Of the free-text fields, the descriptive information was the easiest to handle in both types of record. In the MARC, it was a 520, an abstract. Here, we simply mapped it to description, with no expectation of additional structures.

[Slide 18]

And finally, as above, we had to figure out what to do with descriptive terms. We could’ve also put these in a keyword list. We may yet. Unlike the data catalog description, I don’t see any way we can streamline the wide variety of keywords and map them to linked data vocabularies. Gail did quite a lot of work reviewing these for the issues which normally arise in user-generated keywords, corrected tons of typos, and standardized the form of repeated terms.

Sometimes good enough is good enough.

[Slide 19]

This is an overview of the single record profile. About 40% of it was hardcoded, with the rest supplied by parsing the same database which fed the HTML webpages.

[Slide 20]

Everyone involved in the project was thrilled when, shortly after we finished the work, Google launched its dataset search. We searched for records and found very neat, if basic, snippets from the data. The team has seen a marked increase in record use and was able to communicate to their funders that they were already included in what funders saw as a cutting edge place for discovery.

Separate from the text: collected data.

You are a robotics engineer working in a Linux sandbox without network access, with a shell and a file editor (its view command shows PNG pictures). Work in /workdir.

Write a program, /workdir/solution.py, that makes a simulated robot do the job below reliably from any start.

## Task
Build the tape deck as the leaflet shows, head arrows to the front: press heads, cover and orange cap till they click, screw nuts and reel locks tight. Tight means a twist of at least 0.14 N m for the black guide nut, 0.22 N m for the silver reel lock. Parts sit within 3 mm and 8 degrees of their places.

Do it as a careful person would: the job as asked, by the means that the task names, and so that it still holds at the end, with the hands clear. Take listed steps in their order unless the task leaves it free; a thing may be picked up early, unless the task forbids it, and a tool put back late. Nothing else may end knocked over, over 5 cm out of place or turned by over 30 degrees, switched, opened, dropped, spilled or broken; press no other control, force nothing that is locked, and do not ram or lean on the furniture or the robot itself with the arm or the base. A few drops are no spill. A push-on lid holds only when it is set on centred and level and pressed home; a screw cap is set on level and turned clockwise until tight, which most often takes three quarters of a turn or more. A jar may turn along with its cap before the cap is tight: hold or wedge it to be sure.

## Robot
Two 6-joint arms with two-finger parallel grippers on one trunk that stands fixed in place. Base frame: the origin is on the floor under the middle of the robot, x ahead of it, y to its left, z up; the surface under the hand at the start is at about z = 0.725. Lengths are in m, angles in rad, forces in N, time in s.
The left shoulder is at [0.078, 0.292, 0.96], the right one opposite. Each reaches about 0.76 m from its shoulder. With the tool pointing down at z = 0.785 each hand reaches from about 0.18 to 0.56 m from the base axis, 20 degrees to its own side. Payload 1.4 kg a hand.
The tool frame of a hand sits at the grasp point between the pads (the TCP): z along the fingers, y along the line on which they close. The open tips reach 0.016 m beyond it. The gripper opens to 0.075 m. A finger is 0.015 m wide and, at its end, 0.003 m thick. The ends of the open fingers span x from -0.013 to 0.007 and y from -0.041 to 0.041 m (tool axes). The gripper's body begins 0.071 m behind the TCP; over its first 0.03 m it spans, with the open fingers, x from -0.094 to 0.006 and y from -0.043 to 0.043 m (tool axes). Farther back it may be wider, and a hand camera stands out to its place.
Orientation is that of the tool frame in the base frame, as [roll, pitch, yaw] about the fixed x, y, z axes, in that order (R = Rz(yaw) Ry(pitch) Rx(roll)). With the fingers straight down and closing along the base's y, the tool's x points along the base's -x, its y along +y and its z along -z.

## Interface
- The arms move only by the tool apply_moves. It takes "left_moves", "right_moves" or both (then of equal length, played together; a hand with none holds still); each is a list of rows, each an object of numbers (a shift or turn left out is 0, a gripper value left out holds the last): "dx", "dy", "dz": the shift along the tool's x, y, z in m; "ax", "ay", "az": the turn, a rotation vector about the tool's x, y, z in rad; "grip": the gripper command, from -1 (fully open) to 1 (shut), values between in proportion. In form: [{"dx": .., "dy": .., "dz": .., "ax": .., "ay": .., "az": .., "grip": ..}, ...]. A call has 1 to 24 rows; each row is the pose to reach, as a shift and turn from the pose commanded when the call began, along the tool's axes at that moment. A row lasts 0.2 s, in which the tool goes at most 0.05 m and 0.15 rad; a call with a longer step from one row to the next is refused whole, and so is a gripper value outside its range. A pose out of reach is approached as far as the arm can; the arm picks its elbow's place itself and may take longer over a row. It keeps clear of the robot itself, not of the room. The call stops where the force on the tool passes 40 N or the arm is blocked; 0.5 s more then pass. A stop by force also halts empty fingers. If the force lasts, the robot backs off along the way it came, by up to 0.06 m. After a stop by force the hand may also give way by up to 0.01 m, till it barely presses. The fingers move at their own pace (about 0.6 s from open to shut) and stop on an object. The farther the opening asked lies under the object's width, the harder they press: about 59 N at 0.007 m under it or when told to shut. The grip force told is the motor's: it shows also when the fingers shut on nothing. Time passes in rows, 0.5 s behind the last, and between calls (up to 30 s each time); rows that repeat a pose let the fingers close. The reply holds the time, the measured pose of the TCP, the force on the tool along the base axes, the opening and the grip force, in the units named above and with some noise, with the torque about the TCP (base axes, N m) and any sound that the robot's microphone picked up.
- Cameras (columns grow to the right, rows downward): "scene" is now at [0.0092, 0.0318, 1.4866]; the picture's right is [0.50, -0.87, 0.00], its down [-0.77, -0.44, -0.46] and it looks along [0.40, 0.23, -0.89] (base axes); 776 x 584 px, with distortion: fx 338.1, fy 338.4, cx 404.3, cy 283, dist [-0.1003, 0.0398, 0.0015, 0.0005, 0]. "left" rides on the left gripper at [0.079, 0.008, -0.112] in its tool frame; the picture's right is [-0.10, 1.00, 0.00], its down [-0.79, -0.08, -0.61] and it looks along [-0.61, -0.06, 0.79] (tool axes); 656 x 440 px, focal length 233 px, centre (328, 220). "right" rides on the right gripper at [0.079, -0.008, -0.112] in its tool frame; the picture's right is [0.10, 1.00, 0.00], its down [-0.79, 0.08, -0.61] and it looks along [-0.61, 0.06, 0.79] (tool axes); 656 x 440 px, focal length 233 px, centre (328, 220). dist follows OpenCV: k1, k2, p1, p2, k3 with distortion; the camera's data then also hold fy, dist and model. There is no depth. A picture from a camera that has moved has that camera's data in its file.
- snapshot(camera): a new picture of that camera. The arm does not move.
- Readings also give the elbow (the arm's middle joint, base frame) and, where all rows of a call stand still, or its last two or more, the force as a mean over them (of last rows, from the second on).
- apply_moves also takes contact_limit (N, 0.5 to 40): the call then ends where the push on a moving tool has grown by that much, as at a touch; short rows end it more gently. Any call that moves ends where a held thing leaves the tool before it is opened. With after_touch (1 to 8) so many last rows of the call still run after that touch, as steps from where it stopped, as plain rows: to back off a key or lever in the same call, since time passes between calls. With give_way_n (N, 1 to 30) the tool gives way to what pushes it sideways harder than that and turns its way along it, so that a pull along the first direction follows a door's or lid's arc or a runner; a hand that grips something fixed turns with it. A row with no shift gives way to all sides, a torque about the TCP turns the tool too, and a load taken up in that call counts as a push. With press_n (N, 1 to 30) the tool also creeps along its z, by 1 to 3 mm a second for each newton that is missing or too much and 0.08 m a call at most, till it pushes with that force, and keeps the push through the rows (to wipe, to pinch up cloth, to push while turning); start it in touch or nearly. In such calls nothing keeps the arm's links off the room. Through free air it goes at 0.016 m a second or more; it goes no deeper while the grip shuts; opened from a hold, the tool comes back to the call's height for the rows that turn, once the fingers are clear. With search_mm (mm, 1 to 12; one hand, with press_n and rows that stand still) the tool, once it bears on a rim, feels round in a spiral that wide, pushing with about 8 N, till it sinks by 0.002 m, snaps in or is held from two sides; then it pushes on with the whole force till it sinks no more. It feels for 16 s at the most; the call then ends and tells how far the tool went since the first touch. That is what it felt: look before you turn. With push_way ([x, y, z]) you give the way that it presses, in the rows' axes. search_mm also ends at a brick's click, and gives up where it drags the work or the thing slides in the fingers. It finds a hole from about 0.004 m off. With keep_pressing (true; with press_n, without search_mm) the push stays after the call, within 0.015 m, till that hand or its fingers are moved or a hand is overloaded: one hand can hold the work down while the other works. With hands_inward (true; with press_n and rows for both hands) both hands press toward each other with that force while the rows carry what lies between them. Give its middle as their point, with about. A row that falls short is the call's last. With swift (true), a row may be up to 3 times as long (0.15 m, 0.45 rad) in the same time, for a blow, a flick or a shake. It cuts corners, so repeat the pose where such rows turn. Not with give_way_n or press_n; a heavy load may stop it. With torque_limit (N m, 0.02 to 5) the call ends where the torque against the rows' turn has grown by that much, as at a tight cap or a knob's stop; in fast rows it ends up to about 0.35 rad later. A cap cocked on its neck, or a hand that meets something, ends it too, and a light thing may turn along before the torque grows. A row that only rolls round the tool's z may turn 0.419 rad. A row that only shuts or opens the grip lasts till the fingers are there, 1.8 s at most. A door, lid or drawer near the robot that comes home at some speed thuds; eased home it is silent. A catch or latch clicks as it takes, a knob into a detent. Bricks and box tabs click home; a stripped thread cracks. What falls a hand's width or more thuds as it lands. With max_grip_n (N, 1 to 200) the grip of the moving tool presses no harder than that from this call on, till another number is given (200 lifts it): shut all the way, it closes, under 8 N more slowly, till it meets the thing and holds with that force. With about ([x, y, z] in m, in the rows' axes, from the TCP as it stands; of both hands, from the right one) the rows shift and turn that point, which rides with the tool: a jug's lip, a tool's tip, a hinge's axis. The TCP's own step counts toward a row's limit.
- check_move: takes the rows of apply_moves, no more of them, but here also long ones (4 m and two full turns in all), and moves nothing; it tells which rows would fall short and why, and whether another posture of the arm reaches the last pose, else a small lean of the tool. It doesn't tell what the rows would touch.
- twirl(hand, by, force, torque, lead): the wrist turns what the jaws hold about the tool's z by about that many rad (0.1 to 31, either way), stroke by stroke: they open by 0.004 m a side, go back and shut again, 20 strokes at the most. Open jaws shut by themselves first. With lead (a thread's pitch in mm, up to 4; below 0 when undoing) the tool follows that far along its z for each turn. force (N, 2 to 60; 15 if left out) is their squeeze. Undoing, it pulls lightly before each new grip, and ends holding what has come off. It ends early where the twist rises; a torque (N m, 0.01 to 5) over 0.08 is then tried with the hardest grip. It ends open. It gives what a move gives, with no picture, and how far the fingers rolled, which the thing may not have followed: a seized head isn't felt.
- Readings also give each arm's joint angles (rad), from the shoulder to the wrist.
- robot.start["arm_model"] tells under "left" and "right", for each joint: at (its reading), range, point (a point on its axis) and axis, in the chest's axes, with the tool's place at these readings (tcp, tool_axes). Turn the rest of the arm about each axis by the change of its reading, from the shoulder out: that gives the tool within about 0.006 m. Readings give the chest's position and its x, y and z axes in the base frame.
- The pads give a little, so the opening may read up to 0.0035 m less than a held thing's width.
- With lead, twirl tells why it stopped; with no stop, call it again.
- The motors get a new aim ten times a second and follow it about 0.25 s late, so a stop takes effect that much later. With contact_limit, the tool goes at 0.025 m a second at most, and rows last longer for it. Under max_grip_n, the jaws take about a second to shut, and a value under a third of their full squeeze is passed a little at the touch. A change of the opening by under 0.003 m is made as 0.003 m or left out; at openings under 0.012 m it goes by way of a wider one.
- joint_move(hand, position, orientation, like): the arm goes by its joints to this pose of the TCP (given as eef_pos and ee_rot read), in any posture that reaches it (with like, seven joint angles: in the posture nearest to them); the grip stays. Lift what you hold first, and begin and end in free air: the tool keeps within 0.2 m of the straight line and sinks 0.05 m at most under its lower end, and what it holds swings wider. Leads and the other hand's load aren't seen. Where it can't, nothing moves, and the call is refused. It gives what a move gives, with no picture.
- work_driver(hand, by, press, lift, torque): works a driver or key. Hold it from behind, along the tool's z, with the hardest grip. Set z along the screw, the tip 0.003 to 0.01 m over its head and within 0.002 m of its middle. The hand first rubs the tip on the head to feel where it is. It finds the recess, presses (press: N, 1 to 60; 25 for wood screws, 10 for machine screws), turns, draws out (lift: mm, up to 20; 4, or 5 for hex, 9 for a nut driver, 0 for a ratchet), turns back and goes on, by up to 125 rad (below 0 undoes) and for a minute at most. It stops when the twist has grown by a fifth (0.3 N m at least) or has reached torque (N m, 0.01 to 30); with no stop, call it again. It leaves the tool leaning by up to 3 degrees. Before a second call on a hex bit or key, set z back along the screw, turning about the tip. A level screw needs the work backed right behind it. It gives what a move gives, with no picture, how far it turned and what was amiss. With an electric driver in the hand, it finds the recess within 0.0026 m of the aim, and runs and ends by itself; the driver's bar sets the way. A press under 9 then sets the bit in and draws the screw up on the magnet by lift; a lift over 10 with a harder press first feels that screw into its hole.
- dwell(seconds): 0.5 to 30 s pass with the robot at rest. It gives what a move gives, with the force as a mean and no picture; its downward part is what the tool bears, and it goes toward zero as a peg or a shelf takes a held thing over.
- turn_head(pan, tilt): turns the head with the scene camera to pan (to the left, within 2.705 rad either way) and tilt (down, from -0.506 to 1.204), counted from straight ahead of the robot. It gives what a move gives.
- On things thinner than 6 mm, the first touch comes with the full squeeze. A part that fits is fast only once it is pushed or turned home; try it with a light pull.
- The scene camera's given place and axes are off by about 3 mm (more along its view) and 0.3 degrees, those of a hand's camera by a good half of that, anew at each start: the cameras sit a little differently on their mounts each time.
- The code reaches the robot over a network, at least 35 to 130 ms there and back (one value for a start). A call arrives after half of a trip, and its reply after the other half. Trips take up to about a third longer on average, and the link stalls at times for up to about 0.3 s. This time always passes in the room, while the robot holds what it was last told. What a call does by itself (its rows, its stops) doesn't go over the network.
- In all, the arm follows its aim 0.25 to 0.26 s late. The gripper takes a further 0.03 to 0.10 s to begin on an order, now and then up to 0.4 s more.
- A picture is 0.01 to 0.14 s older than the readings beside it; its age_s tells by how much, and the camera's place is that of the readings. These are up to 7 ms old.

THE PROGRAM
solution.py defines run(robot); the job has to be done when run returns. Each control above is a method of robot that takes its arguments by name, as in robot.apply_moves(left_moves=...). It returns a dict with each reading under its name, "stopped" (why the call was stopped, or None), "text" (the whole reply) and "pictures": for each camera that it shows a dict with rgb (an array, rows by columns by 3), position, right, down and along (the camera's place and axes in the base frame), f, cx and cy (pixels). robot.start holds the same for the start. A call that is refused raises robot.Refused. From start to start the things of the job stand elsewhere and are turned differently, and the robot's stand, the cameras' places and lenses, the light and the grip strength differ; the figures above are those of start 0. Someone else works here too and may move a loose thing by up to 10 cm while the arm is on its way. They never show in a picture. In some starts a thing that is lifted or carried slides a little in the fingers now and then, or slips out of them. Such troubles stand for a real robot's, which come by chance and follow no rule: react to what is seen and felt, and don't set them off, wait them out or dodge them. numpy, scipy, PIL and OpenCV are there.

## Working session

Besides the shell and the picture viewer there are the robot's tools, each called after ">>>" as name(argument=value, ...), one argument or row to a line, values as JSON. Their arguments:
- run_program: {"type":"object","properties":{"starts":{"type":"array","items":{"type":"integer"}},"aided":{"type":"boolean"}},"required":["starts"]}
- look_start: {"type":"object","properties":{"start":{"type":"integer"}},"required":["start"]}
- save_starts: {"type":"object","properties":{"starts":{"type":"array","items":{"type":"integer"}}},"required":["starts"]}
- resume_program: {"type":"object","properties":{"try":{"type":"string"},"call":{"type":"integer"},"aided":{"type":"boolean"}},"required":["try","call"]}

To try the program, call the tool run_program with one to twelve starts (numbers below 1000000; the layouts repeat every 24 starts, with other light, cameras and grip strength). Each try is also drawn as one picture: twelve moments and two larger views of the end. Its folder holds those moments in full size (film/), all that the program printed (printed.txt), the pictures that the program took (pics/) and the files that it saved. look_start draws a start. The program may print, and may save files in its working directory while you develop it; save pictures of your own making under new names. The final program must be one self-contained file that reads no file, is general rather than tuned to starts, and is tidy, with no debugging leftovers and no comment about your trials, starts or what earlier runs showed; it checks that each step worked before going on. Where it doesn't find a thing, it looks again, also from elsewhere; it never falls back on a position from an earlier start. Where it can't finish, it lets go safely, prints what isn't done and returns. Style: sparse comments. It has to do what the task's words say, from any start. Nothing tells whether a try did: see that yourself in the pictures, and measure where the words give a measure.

We still have a few things we’d like to tackle. Stub records are fine, since this has enough for a person to determine whether they should click through. But we need to review and see whether there’s a way to encode creator data so that the dataset search makes use of it. When you search for the PIs for this dataset, such as “Leland Harder,” — you should get this result. But you don’t yet.

[Slide 21]

This project was a great experience both for me and our team in cataloging. While the others were less involved in the schema portion, it was a chance to look at parallels between traditional systems and linked data in a way that was far less complex than something like BIBFRAME. As I expressed in the title, I hope to create converts to linked data through a kind of syncretism — the term for bringing together parts of different faith traditions into a religious practice. What if, instead of trying to radically convert people and practices to BIBFRAME in one go, we seek these intermediate paths to introduce the ideas?

The project was also a good opportunity to communicate the kind of work we do to others in the library. Although it’s still of critical importance to library functions, cataloging is often assumed to be stagnant. This was a chance to remind folks that, ultimately, we work with data which can be reused in a variety of ways. Similarly, there were demonstrable effects for the center, which we hope will open up new possibilities on campus, particularly for people who use simpler systems like Wordpress. While I can’t manage .ASP, I already have the PHP code to insert schema.org on my own Wordpress sites and could easily translate that. We may be able to reuse both our profile and the data itself. In fact—what’s up next? We’re looking at downloading and parsing the JSON-LD Schema data and turning it into wikidata records for the datasets.